Ми диез
Шрифт:
– Ну и что? Ну, был такой.
– Помнишь, за руку никогда не здоровался? Рука занята. Пистолет все время в руке носил, за середину, так что из кулака рукоятка торчала и ствол. Чтоб не выстрелить ненароком. Построит строителей - такой вот каламбур!
– и спрашивает: кто сегодня меньше всех выполнил норму, четыре шага вперед! Сержант выталкивает назначенных. "Сколько процентов?" "Восемьдесят".
– "Сачок!" - и пулю в лоб. А кто лучше всех сработал? спрашивает.
– Сколько перевыполнил? Полторы нормы? Врешь - и тоже в лоб. Идейный... На идее и погорел. Была у него идея в спорте
– Тебе никто не поверит, - с трудом выговорил собеседник.
– Начал с пирамид, а кончил чем?
– Я еще не кончил, - сказал старик.
– Я еще, признаться, даже не начал.
А в дверь опять постучали. Наверное, день этот был днем визитов. Впрочем, может быть, это был год? Когда лежишь и некуда больше опешить, и ничего уже не ждешь, время тянется непонятно.
Пришел к старику незнакомый, его примерно лет, человек. Но, правда, ухоженный, не чета хозяину. Кожа гладкая - подтянута за ушами. Костюм, ботинки, галстук - выше всяких похвал.
– Вы должны, - тяжело, одышливо заговорил гладкий.
– Ничего и никому я не должен, - немедленно ответил старик.
– Я неправильно выразился, - с достоинством поправился гладкий.
– Я прошу вас подписать вот эту бумагу. О том, что я тоже строил канал.
– А вы не строили, - радостно уточнил старик, - на самом деле?
– Строил, строил, - поморщился гладкий.
– Точнее сказать, участвовал. Не там, где основной, большой канал рыли, а на одном из малых, боковых. Неразбериха какая-то с бумагами, - пояснил.
– Примазаться хочешь, - понял старик, - к славному подвигу?
– Ну, насчет славы, это сейчас, - не сдавался гладкий.
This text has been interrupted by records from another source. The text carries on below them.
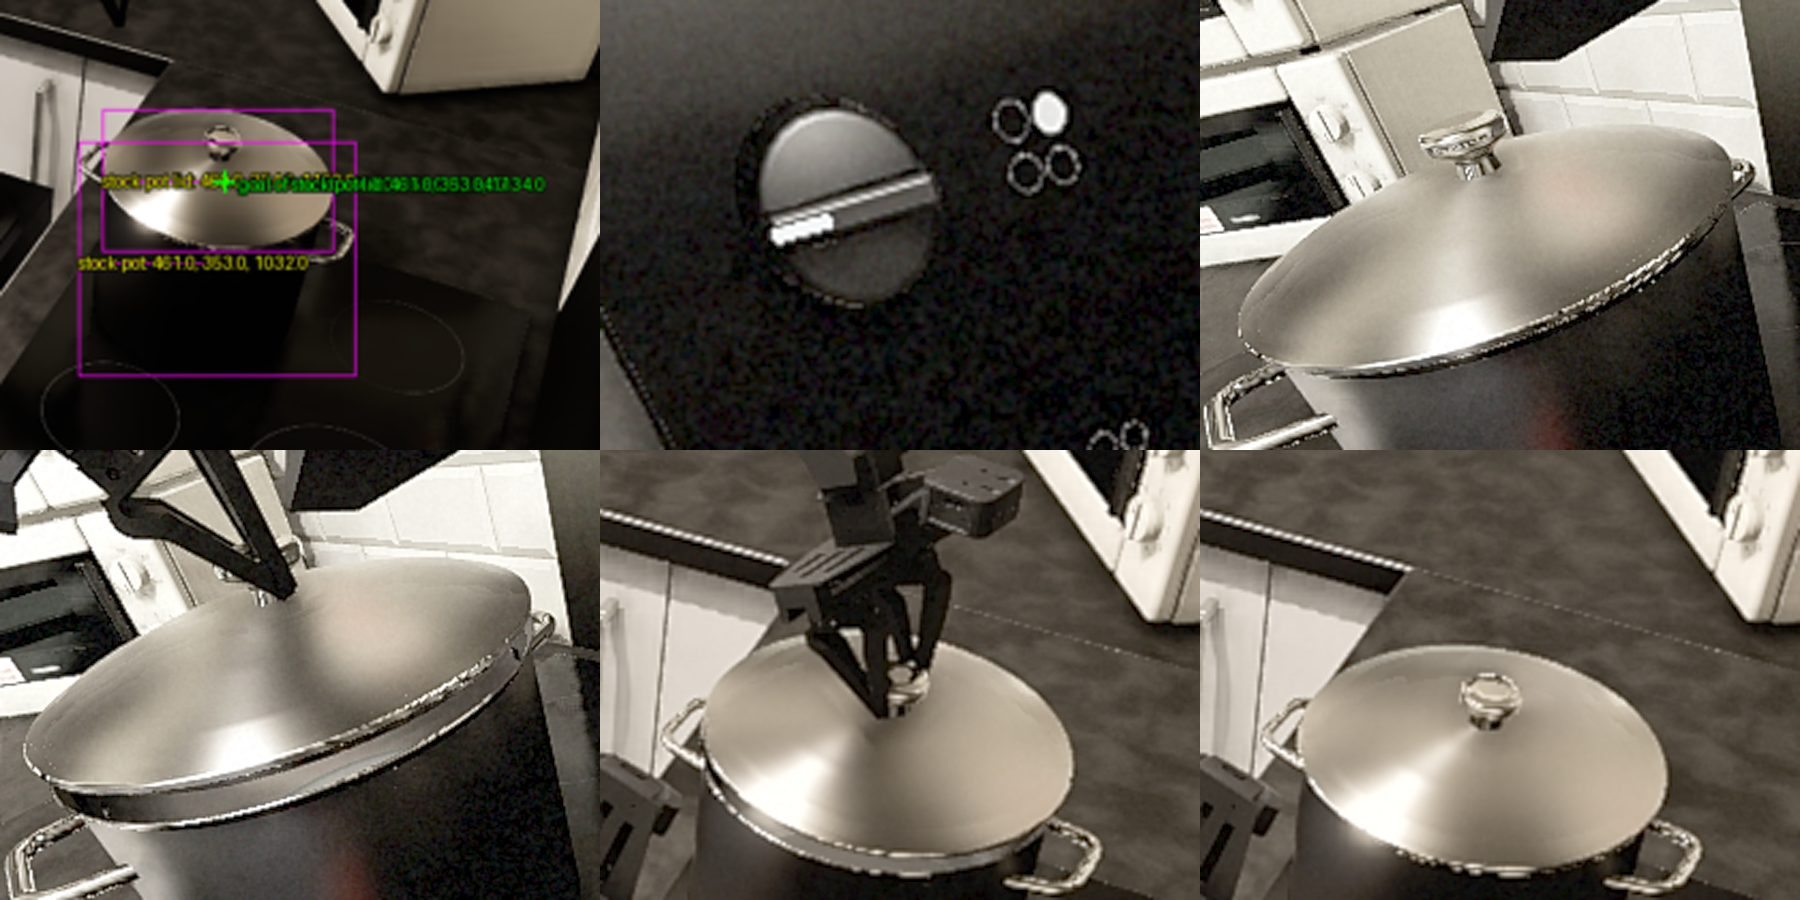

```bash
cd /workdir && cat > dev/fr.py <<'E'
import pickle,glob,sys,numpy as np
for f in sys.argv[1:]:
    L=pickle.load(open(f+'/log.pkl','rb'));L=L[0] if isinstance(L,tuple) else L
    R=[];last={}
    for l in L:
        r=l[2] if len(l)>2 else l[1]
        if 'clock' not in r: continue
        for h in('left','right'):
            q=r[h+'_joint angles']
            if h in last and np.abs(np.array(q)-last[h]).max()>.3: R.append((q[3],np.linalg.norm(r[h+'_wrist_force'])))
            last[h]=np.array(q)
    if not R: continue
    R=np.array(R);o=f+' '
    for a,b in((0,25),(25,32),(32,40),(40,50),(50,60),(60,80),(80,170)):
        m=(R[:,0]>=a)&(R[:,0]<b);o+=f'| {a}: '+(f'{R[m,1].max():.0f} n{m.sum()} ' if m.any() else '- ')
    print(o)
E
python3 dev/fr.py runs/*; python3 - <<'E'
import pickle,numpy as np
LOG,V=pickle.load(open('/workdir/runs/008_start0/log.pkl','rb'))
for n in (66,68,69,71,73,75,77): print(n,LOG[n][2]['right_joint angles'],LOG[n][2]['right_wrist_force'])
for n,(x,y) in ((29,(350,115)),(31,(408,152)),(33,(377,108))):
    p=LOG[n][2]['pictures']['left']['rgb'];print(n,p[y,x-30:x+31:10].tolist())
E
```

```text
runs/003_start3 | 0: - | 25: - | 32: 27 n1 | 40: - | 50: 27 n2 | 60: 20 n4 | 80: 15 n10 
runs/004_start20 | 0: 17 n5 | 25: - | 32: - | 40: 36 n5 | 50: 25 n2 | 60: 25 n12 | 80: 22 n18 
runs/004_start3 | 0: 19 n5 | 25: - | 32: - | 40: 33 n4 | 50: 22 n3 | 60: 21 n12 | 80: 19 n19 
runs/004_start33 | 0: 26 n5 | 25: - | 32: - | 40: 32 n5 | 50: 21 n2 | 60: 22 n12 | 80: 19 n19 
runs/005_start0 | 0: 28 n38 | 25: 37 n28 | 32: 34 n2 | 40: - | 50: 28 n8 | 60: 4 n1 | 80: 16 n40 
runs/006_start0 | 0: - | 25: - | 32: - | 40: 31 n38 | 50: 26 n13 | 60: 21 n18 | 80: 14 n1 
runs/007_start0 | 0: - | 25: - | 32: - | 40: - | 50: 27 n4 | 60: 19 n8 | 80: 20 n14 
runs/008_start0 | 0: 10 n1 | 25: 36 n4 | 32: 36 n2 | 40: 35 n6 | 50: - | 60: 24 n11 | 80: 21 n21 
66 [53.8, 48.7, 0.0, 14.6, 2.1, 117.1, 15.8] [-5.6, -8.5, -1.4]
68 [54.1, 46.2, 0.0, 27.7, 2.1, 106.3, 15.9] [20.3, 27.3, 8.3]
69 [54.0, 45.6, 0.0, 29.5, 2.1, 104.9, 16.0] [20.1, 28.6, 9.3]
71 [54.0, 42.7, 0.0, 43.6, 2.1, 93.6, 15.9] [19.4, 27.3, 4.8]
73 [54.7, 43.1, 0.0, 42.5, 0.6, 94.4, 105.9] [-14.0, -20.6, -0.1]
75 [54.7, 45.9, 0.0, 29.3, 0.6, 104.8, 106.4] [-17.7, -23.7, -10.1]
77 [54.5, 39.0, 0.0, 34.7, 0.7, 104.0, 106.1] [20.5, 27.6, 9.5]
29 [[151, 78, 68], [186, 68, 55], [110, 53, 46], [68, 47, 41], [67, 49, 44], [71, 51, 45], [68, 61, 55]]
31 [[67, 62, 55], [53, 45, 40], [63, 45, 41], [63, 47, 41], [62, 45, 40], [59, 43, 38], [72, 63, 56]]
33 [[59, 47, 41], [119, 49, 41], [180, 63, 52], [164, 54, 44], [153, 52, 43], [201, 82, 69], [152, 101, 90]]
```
– Мы-то с вами знаем, как проходила тогда всеобщая канализация. Я сам занимаюсь историей. Мне просто необходима такая справка, для моей работы. Так как? Знаете ли, я ведь тоже могу вам быть в чем-то полезен, и даже во многом, заметьте.
Две кости и череп. И надпись: яд. "Продайте мне, я ведь тоже гад. Буду гадом с ядом".
– "Чтобы гадом с ядом стать, нужно круглую печать. Нет? Так будь хоть трижды гад, не добудешь себе яд".
– Мя!
– сказал старик.
– Не понял, - насторожился гладкий.
– Значит, действительно, не копал, - прищурился старик, - а то бы понял. Историк, говоришь? Ну, так и иди отсюда, твори свою историю, пока не помянул я тебя в мемуарах. Что-то лицо мне твое до жути знакомо. Не ты ли допрашивал меня тогда, перед каналом?
– Что вы! Что вы!
– открестился гладкий.
– Я совсем по другой линии работал.
– Все равно, чую, вспомню я про тебя что-нибудь примечательное. Где там твоя визитная карточка, чтобы имя не забыть?
– Так ты подпишешь мне справку или нет?
– обозлился наконец гладкий.
– А я даже подписываться не могу, - ответил на это Л'оро.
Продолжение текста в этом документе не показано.